Drain the Swamp? No!

If this sounds absurd … it is. First the Fed releases a flood of fake money which swamps the banks. Now, in order to protect the real economy from flooding, the Fed proposes to pay the banks even more to drain private savings from the real economy in order to increase idle Fed deposits which still remain at flood levels from the 2008 swamping of the banking system. Of course, what needs to be done is to drain the swamp which the Fed created in the banking system and which is now threatening economic flooding [real inflation and speculative asset bubbles]. Hussmann explains what should be done.

“Without hiking the amount that the Fed pays banks to hold [their existing] idle bank reserves, the Fed [could] … contract its balance sheet by about $1.4 trillion before market forces would raise rates even to a fraction of 1%. In other words, fully $1.4 trillion of needless excess zero-interest liquidity could be removed from the financial system without pressuring rates higher.” ibid.

But this would mean the Fed relinquishing some of its control over the financial economy … and the Fed is not going to do that … what tyrant has ever voluntarily acted to reduce his power? But even if it wanted to do so, who would “buy” the worthless loans [acquired in 2008] that publicly adorn and silently damn the asset side of the Fed’s balance sheet? The Fed would literally have to give them away … and take huge losses ... at whose expense? At the expense of every person who holds cash in any form.

 

Just Dig It Deeper!

To the list of pejoratives describing it, the Fed must now add “bipolar”.  Hussmann describes the reason for this sad diagnosis somewhat more clinically:

“In essence, the economic value of time has [already] been driven to zero [by the Fed since 2008]. The incentive to save has been trampled. The Fed seems to want this in order to discourage investors from saving and encourage them to spend. Investors who refused to take the speculative bait may have been the first casualties of the Fed’s policies. But now, it is investors who [obeyed the Fed and] remain fully invested in obscenely overvalued equities and junk credit that have become the unwitting dupes in this game. If the Fed cannot force people to abandon saving behavior with zero interest rates, some members of the FOMC have openly talked about driving interest rates to negative rates to “stimulate” spending. This is not economics, it is megalomaniacal sociopathy. Centuries of economic history warn that this speculative episode, too, will end in a collapse.” ibid.

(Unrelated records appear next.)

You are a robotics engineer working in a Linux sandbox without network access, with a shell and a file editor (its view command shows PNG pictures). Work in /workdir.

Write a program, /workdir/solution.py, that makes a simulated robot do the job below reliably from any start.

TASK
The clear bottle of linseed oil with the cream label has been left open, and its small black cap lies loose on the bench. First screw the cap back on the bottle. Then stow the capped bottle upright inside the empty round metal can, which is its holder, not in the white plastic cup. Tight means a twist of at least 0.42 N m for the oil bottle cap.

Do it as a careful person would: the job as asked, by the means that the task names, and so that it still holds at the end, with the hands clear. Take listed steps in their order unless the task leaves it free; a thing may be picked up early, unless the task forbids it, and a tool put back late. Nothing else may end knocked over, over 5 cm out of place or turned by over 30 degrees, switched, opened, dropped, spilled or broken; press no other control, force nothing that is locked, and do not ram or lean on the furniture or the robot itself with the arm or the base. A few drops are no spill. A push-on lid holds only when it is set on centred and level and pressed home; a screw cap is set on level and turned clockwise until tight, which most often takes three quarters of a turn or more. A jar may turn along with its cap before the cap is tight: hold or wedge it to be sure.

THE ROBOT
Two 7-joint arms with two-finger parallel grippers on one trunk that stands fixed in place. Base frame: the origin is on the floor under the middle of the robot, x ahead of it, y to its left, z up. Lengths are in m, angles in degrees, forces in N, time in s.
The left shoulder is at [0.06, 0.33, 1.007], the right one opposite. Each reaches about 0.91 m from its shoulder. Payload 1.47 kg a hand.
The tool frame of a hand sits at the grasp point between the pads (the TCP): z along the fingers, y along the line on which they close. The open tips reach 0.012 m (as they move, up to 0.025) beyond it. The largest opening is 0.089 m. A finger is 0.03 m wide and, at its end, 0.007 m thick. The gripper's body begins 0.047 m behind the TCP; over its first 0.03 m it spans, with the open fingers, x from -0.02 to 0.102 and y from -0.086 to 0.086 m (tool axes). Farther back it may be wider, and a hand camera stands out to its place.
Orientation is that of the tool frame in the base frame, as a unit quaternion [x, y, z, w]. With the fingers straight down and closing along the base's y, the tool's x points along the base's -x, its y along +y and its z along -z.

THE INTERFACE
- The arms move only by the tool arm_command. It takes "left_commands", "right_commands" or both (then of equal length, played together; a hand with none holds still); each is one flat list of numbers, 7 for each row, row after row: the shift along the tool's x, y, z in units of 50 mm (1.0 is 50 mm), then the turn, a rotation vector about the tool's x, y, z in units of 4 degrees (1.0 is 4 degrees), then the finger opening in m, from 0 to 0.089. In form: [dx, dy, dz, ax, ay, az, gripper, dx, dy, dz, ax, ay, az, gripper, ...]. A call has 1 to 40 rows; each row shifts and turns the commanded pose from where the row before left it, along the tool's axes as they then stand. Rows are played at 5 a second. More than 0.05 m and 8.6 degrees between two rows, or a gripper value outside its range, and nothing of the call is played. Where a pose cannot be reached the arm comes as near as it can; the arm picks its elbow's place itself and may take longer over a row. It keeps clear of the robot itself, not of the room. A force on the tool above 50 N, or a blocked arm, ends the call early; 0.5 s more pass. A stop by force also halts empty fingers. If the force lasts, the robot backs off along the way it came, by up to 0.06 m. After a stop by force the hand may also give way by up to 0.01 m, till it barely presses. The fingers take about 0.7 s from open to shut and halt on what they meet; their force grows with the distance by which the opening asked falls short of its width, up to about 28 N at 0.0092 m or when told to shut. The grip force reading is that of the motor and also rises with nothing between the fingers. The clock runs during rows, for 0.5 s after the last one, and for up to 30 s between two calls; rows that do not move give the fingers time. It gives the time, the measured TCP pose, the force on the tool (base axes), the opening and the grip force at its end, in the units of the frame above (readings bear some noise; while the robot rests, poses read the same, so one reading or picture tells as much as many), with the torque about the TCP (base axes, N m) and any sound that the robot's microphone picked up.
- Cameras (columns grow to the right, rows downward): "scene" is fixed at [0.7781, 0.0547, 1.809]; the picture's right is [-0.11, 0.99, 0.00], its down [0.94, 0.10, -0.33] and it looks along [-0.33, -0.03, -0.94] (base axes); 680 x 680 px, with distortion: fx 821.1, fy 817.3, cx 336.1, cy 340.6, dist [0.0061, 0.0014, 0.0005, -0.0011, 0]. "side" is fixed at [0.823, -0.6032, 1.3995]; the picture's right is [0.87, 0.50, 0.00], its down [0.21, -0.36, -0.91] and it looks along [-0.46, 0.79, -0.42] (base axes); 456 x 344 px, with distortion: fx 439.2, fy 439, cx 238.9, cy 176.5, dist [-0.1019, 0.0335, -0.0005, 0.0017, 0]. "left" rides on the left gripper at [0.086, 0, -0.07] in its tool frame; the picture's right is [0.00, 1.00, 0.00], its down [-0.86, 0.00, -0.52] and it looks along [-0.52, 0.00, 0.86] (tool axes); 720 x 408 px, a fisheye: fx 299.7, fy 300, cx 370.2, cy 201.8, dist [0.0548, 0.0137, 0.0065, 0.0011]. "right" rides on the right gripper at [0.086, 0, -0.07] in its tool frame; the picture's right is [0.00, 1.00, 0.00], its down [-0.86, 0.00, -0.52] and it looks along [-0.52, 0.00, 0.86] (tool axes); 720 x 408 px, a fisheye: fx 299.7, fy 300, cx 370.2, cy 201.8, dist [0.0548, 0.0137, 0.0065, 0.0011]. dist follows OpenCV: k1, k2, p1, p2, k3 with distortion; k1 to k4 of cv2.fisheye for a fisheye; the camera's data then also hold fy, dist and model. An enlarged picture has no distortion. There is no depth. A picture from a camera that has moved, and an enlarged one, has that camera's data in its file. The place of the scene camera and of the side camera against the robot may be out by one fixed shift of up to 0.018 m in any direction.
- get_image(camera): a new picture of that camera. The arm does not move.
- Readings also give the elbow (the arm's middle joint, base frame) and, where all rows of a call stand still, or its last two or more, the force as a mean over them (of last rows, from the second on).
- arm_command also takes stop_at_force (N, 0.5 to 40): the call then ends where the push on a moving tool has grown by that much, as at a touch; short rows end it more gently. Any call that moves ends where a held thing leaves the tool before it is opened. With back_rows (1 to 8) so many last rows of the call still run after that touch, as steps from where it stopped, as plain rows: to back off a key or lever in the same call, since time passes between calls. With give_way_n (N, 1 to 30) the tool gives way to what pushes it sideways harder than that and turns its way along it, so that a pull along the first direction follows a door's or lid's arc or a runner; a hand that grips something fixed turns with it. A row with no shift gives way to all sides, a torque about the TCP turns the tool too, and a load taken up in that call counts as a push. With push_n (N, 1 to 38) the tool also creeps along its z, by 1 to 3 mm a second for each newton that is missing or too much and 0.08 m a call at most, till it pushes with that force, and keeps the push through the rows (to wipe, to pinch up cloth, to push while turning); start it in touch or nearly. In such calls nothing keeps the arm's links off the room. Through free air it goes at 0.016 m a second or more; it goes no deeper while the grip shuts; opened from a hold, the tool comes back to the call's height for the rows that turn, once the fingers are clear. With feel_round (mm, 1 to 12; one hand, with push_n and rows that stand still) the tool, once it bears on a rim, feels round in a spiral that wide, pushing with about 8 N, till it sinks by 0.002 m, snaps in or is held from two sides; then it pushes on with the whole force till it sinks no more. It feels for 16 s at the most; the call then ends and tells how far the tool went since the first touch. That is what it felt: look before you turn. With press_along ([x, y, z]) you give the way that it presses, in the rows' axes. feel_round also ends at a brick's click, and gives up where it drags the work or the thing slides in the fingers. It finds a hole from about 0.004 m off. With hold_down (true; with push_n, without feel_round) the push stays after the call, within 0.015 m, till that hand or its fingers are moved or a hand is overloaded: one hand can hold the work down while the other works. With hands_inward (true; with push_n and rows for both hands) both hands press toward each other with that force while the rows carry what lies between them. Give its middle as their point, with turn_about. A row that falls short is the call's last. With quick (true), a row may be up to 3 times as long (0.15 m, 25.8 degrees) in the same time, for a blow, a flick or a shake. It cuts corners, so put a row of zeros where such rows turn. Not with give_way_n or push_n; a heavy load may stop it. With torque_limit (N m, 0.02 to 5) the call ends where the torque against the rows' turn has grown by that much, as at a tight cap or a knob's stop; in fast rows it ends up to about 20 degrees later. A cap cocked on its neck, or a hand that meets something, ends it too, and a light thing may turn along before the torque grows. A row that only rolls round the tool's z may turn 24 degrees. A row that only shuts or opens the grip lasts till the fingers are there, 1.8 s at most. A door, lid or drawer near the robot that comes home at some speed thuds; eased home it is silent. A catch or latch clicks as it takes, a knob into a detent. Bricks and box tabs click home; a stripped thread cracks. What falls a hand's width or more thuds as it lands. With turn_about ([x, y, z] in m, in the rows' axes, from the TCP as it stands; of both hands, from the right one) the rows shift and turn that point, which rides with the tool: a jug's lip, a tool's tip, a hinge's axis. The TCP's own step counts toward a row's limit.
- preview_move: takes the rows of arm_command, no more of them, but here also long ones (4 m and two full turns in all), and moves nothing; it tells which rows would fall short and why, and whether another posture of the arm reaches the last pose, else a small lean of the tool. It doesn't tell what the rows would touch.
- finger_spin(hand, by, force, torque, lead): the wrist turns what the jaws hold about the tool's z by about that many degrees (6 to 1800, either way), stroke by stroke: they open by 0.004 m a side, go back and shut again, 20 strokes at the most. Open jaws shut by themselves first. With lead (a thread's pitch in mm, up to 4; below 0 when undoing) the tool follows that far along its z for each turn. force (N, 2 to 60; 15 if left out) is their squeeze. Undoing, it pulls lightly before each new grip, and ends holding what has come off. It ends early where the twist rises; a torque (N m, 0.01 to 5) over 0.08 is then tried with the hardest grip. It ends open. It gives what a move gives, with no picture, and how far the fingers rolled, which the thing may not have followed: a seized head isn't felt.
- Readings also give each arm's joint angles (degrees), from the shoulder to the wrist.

And so the Fed is put in the absurd position of forcing interest rates below ZERO [by acting as “lender of last resort”] … while simultaneously raising them higher [by acting as “borrower of last resort”]. The Fed has been reduced to lending its flood of fake money to itself … “playing economics”. While this may be cute with children, it reveals serious mental illness for adults. But, then, these are crazy times.